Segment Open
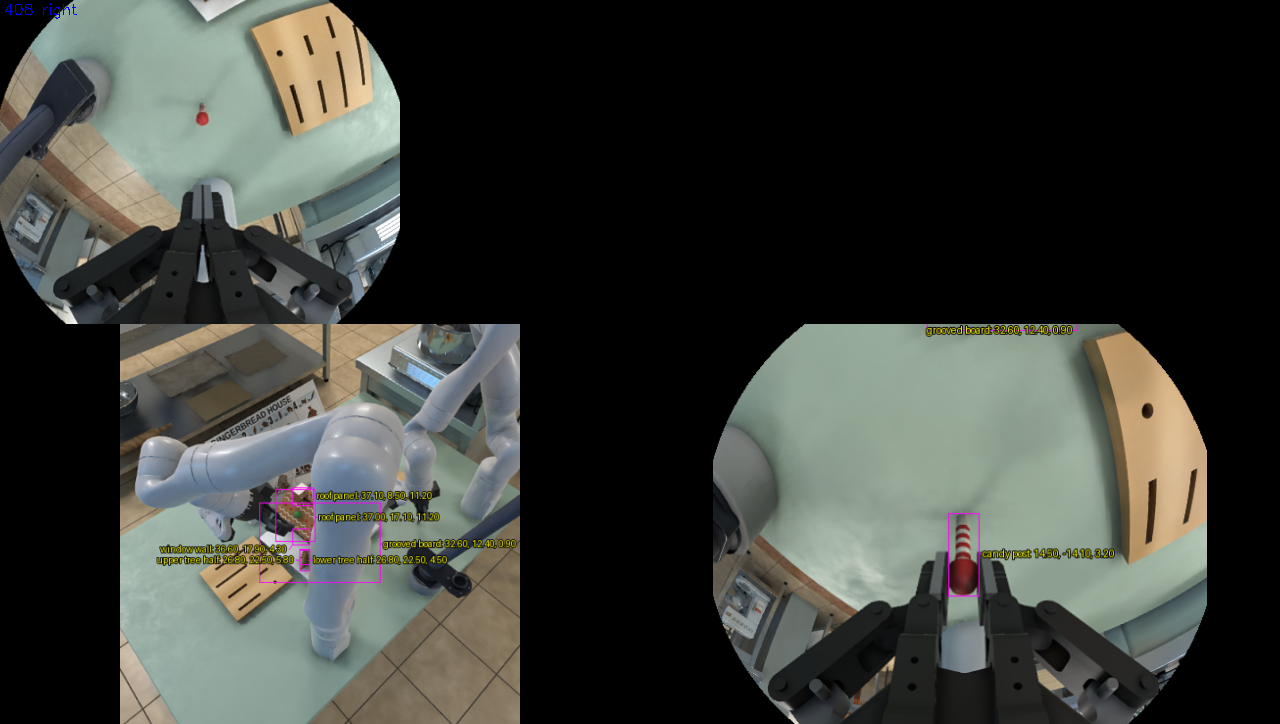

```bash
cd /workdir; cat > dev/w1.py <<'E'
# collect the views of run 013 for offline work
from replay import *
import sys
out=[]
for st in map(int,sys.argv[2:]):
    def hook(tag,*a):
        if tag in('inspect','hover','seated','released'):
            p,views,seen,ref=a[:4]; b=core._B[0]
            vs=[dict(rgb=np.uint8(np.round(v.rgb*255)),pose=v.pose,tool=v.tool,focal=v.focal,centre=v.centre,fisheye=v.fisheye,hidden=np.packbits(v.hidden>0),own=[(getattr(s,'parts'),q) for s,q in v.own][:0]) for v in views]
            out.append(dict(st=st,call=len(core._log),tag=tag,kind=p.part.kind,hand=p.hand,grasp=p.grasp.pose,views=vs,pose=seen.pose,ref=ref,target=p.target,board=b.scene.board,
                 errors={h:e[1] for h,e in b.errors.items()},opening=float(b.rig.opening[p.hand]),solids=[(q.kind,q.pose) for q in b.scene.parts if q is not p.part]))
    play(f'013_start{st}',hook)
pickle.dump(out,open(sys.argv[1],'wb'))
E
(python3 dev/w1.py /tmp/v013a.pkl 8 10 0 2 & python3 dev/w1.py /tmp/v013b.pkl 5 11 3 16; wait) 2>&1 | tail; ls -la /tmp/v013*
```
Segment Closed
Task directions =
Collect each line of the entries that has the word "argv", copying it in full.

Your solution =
for st in map(int,sys.argv[2:]):
pickle.dump(out,open(sys.argv[1],'wb'))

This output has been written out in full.